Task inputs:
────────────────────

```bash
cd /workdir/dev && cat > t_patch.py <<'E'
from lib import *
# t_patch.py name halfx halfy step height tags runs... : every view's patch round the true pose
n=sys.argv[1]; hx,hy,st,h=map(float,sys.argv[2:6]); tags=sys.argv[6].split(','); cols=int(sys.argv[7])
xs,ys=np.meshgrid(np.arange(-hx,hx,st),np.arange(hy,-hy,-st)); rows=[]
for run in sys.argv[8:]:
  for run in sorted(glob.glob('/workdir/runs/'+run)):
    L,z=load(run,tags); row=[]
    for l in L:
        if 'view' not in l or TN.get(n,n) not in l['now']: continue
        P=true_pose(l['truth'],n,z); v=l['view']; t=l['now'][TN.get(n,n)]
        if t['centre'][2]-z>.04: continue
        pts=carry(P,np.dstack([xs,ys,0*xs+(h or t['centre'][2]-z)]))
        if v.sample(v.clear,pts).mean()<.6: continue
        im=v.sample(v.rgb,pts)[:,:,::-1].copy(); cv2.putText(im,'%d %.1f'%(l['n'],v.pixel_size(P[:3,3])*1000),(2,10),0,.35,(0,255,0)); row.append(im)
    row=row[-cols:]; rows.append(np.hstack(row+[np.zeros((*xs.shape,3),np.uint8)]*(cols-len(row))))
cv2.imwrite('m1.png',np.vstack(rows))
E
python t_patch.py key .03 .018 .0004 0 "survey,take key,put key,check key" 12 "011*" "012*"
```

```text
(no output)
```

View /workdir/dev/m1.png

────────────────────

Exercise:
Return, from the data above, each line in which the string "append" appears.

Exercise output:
        im=v.sample(v.rgb,pts)[:,:,::-1].copy(); cv2.putText(im,'%d %.1f'%(l['n'],v.pixel_size(P[:3,3])*1000),(2,10),0,.35,(0,255,0)); row.append(im)
    row=row[-cols:]; rows.append(np.hstack(row+[np.zeros((*xs.shape,3),np.uint8)]*(cols-len(row))))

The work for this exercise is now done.